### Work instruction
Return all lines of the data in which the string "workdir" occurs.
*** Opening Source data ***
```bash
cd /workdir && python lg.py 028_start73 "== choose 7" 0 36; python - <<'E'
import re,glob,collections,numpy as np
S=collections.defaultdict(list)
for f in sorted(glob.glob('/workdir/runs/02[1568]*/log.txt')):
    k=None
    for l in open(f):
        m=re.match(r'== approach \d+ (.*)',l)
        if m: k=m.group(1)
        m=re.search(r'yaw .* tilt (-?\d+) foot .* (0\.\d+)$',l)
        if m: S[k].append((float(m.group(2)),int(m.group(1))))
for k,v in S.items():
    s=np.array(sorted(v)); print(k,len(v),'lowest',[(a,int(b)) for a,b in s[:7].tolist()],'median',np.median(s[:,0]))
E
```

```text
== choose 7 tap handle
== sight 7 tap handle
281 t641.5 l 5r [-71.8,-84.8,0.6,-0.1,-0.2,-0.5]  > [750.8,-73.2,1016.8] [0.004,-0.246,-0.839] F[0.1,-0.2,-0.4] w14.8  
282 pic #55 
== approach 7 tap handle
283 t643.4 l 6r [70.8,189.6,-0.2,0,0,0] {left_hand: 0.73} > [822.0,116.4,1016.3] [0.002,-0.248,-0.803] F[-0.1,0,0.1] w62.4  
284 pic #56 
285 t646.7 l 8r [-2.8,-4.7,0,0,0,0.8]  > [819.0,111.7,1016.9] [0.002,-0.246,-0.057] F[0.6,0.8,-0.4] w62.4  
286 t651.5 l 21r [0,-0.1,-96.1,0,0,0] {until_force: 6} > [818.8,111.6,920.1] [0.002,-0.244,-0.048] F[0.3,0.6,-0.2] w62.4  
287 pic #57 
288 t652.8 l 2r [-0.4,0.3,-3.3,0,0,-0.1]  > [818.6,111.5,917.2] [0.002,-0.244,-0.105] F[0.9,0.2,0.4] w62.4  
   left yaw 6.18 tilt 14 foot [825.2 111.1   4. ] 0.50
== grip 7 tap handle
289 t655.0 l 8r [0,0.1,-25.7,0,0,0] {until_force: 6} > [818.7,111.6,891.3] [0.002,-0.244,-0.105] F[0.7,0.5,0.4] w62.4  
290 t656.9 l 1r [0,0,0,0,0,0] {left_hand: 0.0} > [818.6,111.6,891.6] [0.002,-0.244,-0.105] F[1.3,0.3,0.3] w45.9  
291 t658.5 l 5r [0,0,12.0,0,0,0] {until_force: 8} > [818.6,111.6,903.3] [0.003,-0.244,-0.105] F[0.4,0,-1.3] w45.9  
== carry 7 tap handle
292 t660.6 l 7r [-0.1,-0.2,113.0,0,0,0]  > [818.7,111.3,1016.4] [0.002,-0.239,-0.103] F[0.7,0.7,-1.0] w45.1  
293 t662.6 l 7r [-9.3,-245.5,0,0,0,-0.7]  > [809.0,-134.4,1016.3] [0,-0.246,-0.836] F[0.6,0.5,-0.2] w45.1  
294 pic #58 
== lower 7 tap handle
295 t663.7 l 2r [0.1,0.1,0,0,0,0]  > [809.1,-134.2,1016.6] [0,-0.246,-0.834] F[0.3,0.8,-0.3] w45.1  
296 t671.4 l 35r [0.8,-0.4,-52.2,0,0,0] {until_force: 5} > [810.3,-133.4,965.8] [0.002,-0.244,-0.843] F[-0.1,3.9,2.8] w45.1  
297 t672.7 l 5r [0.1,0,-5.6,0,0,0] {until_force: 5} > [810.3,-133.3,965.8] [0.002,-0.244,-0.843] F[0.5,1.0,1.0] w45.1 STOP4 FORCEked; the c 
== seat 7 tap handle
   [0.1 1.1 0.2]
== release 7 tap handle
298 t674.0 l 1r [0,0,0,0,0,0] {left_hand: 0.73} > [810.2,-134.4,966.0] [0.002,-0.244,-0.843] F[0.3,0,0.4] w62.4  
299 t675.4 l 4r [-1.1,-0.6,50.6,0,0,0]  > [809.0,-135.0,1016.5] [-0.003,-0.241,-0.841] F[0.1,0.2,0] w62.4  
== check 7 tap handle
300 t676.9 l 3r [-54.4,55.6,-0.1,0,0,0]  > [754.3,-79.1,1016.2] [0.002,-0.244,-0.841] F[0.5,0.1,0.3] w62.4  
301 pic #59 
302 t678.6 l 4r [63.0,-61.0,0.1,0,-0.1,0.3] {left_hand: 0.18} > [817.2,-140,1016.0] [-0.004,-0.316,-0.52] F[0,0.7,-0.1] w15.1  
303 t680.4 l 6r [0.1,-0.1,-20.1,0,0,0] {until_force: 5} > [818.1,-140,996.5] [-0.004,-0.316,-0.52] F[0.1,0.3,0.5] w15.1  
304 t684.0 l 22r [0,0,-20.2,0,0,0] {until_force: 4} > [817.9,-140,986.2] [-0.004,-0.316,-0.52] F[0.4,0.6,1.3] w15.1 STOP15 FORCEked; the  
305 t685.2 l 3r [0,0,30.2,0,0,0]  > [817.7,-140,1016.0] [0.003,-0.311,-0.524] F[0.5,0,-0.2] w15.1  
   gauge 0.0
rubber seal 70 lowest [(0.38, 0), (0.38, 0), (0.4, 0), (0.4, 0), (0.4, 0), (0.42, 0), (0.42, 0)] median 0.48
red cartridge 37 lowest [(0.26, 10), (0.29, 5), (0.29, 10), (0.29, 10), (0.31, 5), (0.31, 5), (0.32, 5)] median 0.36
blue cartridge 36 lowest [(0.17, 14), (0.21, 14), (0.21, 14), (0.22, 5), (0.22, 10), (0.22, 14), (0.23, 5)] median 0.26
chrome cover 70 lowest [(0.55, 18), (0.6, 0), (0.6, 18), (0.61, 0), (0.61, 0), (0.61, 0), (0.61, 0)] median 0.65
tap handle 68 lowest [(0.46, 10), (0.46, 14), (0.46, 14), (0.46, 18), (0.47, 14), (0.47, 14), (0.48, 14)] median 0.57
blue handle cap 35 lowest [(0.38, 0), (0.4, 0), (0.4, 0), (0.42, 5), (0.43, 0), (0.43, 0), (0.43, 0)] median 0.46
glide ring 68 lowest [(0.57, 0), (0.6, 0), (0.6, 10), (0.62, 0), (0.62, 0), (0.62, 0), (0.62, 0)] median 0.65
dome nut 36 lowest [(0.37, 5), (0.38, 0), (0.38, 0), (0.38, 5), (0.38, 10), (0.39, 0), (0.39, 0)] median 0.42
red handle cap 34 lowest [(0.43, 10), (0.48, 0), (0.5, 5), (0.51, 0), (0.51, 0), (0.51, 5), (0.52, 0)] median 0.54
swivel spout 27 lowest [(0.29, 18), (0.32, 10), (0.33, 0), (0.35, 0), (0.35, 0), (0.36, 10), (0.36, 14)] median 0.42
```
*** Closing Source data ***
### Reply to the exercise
cd /workdir && python lg.py 028_start73 "== choose 7" 0 36; python - <<'E'
for f in sorted(glob.glob('/workdir/runs/02[1568]*/log.txt')):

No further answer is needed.